The Dick Staub Interview: Morton Kondracke
The political commentator talks about being saved from alcoholism, and trying to save his wife from the ravages of Parkinson's.
posted 08/13/2002

Morton Kondracke is known as a no-nonsense, independent-thinking journalist who, in addition to writing, appears on shows like The McLaughlin Group and Fox's The Beltway Boys. But through his wife his life has been touched by Parkinson's, a disease that affects over a million Americans. Kondracke's book on the subject, Saving Milly: Love, Politics, and Parkinson's Disease, is published by Ballantine and is now available in paperback.

You start your book at a point where you're totally focused on yourself.

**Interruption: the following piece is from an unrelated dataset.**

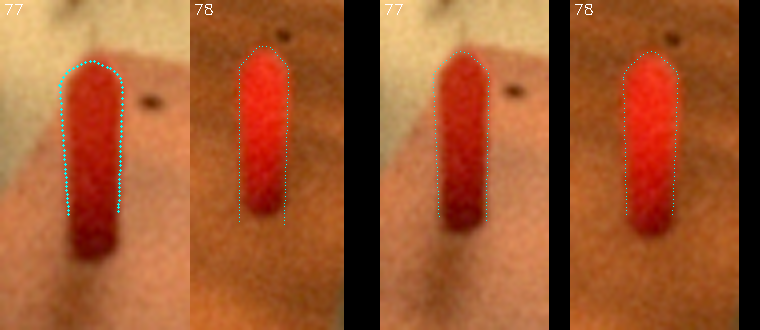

I had dreams of glory. I thought maybe I should marry a Supreme Court Justice's granddaughter or something like that, and that this would be my companion up the ladder. I met this woman, Millicent Martinez, who is beautiful, olive skinned, self-assured, smart, and streetwise. But poor, working her way through college. I was smitten, but I thought, "This woman doesn't fit into my life's plan." We went skiing one time at a bunny slope near Chicago, and she crashed into me. I thought, I want a woman who is at home at Aspen. I don't want somebody who can't even negotiate a bunny slope. So I contrived a breakup with her.

We didn't see each other for four months, but one day, in late May, 1967, I went to the beach, and there I saw Milly with some boyfriend of hers. I sort of skulked around so she wouldn't see me. The next thing you know I was agreeing to take her to the movies. Then we're leaving her apartment and it's raining. We're under an umbrella and we're kissing under a street lamp. And I said, okay, God, I give up. This could never have happened but by God's design. This was meant to be.

This is a story of Milly's journey, but it's also a story of your journey. 

Absolutely.

You say, "Of all Milly's many projects, her anti-alcohol campaign is one of those about which I am most grateful. It may have saved my life and my marriage."

I wasn't a falling-down drunk, but I was a regular drunk. I mean, I drank a bottle of wine every weekday and basically just passed out. I was just in a zone most of the time. And on weekends I got pretty drunk, and I would drive dangerously. 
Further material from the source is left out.